Nigel Thorpe at SecureAge suggests that if you can’t protect legacy IT systems from cyber-attacks, it’s time to focus on protecting the data itself
In a perfect world, organisations would constantly update their IT systems with the latest, leading-edge technology to meet all their changing business and customer needs. But life isn’t that simple, with budgets to keep to and complex environments that evolve over time through business development, mergers and acquisitions. And of course, there is an argument to say, ‘it if ain’t broke, don’t fix it’.
Almost all businesses will have some legacy systems that are outdated but still do an essential job, along with software applications that have passed their ‘sell by’ dates but work perfectly well. Replacement can often cause major upheavals and it can often be more cost-effective to maintain, integrate and manage existing systems rather than ‘rip and replace’.
Legacy systems were not designed to be exposed to public networks, but as staff, customers and suppliers need direct access to business processes online, a wealth of tools and technologies have been developed to make it practical to integrate aging systems with the new connected world. Service layers, Application Programming Interfaces (APIs) and Data Access Layers (DALs) can all be employed so that new online services can be built rapidly on top of tried and tested technology.
Outside of the silo
When data is processed, managed and stored within the confines of a legacy IT system, this ‘silo’ is good at maintaining information security. But when connected to the outside world, legacy system data – such as customer details, company operational data and intellectual property – becomes vulnerable as it travels from silo, through web-based applications to end users. Legacy systems working in a more open environment than their design brief make them vulnerable to cyber-attacks or insider threats, while data extracted from security silos can be left exposed.
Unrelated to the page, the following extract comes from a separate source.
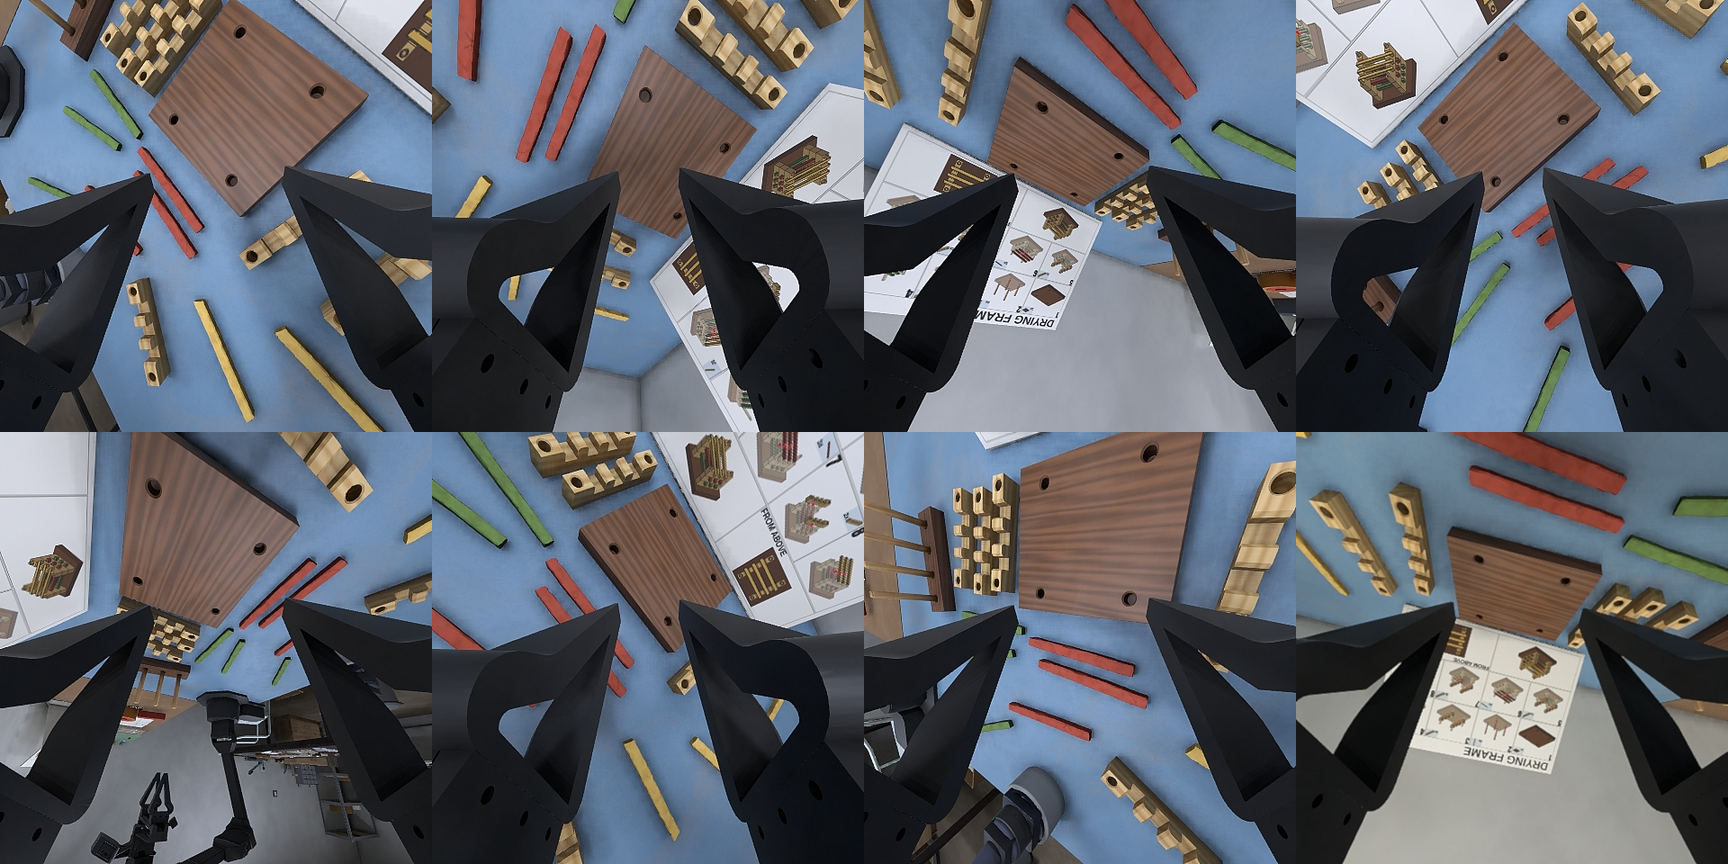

The traditional approach to IT security is to add more layers of defence to prevent people getting in; but adding new perimeter security measures to a legacy system may not be possible. However, it is possible to protect the underlying files that contain data using encryption, without disrupting the legacy application.
This is because encrypting at the file system level means that properly authenticated applications simply work as normal, requesting files and writing back to disk, and decrypting and encrypting data as it is streamed to and from the application, without affecting performance. Only the piece of data that is required to be loaded into memory is processed and files remain encrypted at all times. This means that even if in-use files are stolen, the data is useless to the cyber-criminal.
Data, data, everywhere
With new ways and places of work, new desktop tools and a new, more accessible layer over the legacy system, users are in a position to extract data. And while this is a significant benefit of a more flexible approach, it means that information is widely distributed meaning that organisations may have no clear view of where potentially sensitive information is stored.
Common methods used to protect ad-hoc data include access controls, data classification and data loss prevention systems (DLP). However, access controls are easily evaded by privileged users and clever hackers, and classification and DLP systems both require careful setup and on-going maintenance so that sensitive information can be identified. Monitoring approaches will never be able to recognise all important data, and access controls simply build fences around data that is otherwise unprotected. A much more effective and comprehensive approach is to focus on the data itself. After all, it’s the data which is of value.
By using universal file-level encryption to encrypt all data, all of the time – when stored, in transit and even when in use, no matter where a file is moved or copied, and no matter how the file is used – means that it remains protected. So, in the event of a data breach, the cyber-criminal is only able to steal encrypted data – and you can’t demand a ransom for data that is unintelligible.
Encrypting all data, rather than taking a selective approach avoids the problem of missing some sensitive information. It can be argued that all data is sensitive as it could be used for social engineering purposes, for example. Relying on users to make the decision as to what data is sensitive and what is not, is simply not scalable, and automated classification tools are only as good as the rules that drive them.
Universal file encryption is a far simpler and more secure approach, since no decisions need to be made about the sensitivity or location of data. And if the process is seamless and designed not to get in the way of either users or applications, there is no disadvantage to encrypting everything.
Focusing on protecting the data itself rather than trying to prevent access to it resolves problems of data security with modern use of legacy systems. By encrypting all data files behind the legacy application, attempts to steal information are effectively defeated. And by silently encrypting all data exported from the legacy system, all information, no matter where it is held, remains protected and unusable by cyber-criminals.